Саша закрыл глаза. Если дети в этом доме уже учат взрослых жить, может и не стоило бы Натусе рожать?
– Обо всем, – неуверенно сказал Михалыч. Он вообще никогда ни в чем не был уверен в этом доме.
– Ну, смотрите, раз вы все знаете.
– Владик, – строго закричала тетя Ася. – Не смей ничего утаивать! Речь идет и жизни и смерти!
Клеопатра Апполинариевна все же содрогнулась при этих словах.

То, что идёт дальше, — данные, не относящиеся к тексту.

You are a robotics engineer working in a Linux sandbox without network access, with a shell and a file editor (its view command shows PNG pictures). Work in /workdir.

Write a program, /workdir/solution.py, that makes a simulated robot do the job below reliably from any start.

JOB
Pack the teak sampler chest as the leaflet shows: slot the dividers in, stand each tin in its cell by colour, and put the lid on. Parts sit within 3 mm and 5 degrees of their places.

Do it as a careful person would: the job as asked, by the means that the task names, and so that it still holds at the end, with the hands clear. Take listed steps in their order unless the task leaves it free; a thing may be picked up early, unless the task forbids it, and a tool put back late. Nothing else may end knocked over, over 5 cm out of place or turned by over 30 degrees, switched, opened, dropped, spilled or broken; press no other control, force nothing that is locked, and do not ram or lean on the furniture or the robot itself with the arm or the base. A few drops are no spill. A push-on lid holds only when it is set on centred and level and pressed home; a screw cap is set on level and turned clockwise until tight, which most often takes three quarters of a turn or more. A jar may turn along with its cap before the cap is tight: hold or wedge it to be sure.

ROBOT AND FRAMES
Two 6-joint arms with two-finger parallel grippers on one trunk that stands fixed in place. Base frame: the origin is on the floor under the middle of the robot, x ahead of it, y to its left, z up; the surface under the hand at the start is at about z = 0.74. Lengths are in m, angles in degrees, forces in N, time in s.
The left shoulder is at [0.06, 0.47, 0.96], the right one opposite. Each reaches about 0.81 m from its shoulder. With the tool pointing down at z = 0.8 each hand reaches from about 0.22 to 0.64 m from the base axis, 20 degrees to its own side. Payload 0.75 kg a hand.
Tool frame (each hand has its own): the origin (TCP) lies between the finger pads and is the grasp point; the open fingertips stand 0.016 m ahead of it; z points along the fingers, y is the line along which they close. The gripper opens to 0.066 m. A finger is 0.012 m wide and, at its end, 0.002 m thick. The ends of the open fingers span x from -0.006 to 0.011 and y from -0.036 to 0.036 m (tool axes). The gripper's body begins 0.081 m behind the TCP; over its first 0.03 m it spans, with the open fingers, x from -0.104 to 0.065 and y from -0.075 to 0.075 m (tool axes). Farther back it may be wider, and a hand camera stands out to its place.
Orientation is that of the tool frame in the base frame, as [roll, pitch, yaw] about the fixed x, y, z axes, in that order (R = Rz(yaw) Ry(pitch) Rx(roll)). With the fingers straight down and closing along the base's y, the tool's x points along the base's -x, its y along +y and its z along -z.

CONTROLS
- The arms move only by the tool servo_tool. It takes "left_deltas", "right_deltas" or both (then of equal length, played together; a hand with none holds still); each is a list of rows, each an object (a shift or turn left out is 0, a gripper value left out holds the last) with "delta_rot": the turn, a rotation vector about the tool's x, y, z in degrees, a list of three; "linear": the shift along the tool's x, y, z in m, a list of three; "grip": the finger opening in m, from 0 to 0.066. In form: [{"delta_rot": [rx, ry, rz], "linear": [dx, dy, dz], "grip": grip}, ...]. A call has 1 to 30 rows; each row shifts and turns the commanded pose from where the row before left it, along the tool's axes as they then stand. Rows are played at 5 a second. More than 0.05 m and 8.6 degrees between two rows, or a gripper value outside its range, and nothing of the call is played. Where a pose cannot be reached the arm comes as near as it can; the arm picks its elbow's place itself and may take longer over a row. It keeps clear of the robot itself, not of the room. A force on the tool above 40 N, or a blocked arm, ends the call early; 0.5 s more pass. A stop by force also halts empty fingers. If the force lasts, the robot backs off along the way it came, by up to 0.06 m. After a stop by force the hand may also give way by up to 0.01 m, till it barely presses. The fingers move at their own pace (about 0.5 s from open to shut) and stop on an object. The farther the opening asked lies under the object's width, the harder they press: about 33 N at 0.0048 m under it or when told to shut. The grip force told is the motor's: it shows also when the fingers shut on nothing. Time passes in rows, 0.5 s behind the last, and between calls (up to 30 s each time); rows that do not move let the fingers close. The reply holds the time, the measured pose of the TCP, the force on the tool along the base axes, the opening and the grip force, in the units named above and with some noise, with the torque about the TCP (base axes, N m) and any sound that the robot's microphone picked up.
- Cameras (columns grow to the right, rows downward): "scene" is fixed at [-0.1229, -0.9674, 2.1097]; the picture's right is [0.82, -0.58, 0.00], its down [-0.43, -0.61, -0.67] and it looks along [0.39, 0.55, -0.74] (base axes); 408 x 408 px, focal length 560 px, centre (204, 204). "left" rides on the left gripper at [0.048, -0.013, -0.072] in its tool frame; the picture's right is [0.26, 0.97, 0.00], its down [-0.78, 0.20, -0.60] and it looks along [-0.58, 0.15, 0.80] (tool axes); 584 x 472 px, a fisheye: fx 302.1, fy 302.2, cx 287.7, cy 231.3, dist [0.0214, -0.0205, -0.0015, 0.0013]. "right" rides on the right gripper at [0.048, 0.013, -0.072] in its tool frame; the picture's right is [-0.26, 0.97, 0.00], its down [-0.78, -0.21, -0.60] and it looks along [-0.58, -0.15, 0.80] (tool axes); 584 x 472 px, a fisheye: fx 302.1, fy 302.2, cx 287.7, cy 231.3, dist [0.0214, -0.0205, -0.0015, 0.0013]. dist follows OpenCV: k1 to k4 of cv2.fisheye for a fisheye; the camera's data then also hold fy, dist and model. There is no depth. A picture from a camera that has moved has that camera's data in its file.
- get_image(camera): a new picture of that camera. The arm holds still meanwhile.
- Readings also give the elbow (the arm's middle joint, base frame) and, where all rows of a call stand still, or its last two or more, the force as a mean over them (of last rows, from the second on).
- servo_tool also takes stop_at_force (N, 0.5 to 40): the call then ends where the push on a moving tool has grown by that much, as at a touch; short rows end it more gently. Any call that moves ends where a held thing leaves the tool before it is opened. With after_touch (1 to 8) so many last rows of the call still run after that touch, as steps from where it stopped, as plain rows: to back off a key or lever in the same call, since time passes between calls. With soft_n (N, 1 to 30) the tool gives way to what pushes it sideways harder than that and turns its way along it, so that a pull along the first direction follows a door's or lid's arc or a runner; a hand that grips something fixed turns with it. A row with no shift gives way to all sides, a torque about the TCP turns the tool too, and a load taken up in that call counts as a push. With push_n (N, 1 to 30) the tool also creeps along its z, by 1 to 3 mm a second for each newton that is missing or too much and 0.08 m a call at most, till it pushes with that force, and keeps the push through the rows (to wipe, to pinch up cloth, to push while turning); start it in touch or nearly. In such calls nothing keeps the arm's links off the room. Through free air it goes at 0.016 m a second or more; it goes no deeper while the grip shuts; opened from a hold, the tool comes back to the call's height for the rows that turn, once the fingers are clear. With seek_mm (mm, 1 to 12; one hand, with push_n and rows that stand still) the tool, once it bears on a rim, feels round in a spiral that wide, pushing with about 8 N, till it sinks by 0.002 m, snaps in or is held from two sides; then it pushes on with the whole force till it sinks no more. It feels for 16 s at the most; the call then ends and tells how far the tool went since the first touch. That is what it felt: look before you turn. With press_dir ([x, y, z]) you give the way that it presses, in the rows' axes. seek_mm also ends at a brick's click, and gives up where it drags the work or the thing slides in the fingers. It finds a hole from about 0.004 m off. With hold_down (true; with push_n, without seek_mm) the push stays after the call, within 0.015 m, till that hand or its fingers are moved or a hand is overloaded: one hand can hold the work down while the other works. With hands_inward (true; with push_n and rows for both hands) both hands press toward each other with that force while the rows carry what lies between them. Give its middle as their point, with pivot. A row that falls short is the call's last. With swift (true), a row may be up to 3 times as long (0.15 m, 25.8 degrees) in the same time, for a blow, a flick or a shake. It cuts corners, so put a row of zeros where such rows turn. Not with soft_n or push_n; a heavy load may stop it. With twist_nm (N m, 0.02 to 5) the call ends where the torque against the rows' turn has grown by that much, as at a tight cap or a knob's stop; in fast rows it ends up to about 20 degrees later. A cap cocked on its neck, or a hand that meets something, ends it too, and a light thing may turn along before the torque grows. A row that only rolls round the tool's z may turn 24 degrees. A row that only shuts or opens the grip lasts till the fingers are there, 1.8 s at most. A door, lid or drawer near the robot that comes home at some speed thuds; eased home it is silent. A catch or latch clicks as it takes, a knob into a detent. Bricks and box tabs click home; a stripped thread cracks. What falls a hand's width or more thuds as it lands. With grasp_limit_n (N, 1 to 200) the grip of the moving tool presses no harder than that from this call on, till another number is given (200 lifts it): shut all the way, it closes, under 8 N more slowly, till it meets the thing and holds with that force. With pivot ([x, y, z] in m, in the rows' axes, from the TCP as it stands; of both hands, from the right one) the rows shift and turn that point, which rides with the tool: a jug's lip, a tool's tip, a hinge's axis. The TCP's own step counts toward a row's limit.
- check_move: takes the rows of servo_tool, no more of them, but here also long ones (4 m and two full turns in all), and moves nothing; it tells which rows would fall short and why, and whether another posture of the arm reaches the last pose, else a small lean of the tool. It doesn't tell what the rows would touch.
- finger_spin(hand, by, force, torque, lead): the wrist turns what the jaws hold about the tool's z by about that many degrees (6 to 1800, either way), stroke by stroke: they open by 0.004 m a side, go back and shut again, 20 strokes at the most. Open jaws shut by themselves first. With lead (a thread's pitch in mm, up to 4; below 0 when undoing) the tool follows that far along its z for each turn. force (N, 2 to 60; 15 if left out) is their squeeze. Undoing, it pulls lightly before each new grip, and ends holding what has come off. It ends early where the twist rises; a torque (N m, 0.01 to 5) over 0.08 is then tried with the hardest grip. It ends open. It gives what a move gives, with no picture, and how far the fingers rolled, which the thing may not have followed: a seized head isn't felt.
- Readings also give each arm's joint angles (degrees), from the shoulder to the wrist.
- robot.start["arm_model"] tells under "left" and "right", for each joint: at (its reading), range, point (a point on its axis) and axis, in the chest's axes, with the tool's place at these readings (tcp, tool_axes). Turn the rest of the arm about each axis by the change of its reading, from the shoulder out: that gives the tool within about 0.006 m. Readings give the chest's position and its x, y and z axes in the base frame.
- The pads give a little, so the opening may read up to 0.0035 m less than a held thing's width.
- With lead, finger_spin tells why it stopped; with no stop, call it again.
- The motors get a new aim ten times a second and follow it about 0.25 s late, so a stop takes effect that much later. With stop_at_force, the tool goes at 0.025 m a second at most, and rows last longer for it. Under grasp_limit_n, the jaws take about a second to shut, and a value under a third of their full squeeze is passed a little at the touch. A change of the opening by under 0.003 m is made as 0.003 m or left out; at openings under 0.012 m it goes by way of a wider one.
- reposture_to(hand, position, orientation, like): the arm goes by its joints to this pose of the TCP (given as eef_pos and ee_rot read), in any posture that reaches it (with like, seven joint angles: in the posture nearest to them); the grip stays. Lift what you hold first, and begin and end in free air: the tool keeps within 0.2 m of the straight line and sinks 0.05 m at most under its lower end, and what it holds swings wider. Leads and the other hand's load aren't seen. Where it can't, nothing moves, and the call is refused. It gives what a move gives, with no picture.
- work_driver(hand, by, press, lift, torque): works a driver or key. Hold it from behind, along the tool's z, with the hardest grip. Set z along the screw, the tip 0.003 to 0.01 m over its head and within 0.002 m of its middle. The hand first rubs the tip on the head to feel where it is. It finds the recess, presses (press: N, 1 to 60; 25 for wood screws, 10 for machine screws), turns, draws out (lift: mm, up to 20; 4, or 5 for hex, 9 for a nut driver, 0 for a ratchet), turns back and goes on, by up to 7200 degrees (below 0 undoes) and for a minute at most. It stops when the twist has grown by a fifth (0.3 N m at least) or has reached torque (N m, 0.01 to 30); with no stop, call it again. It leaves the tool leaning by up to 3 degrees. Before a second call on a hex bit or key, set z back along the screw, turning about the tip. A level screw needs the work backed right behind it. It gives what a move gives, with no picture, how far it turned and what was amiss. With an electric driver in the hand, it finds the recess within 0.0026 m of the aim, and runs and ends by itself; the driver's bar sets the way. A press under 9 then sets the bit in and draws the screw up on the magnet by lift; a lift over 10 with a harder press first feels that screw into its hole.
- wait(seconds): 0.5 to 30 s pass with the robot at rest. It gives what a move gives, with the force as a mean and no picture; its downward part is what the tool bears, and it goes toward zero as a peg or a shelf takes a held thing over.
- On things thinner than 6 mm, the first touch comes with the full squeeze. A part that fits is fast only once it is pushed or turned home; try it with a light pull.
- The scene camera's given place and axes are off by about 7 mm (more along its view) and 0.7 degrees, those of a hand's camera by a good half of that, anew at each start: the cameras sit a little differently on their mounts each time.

Она не возражала против смертельной опасности, но при условии, что о смерти не говорят вслух.
– Я ничего не утаиваю, – огрызнулся Владик. – Я просто думаю.
– А я, значит, не думаю, – спокойно сказал Михалыч.
– Может, вы и думаете, но спорим, вы не думаете того, что я думаю, и если вдруг вы этого не думаете, то засада может сорваться из-за того, что я думаю.
Все изумленно замолчали. Михалыч пытался переварить его слова, но так и не разобрался, то ли Владик о чем-то не думает, то ли он сам.
– Ты сам-то понял, что сказал? – осведомился Саша.
– Я-то понял. Но если мои советы не нужны, я не буду вмешиваться в разговоры взрослых, пожалуйста. – Владик принял вид послушного ребенка и принялся кушать салат, не глядя на Михалыча. Михалыч, напротив, не сводил с него выжидательный взгляд.
– Так о чем ты хотел сказать? – не выдержал он.
– Мне говорить? – уточнил Владик.
– Ну?
– Так вы просите?
– Владик, ты большой нахал, – грозно сказала Натуся. – Категорически!
– Я просто спрашиваю, вдруг он обидится, – объяснил Владик, кивнув в сторону Михалыча.
– Не обижусь, говори, – вздохнул Михалыч.
– Вы помните, почему я в окошко ночью выглянул?
– Рики зарычал, – вспомнил Михалыч. А…, ну собака,… конечно! – сказал Михалыч.
– Что «конечно»? – строго спросил Владик.
– Мы ее из дома уберем. Возьмете ее с собой к Федотовне. Лешка собак любит.
– Он-то любит, а его мать не даст Рики в доме ночевать. А на улице мы его не оставляем. Он у нас домашний.
– Ну не знаю, – потерял терпение Михалыч. – Решайте эту проблему сами, но чтобы собаки в доме к вечеру не было. А то залает, когда он будет лезть, и спугнет.
Договорившись, что к восьми они с Костей засядут в доме, Михалыч распрощался.
– Как ты думаешь, Саша, про собаку он до меня подумал или после? – допытывался Владик.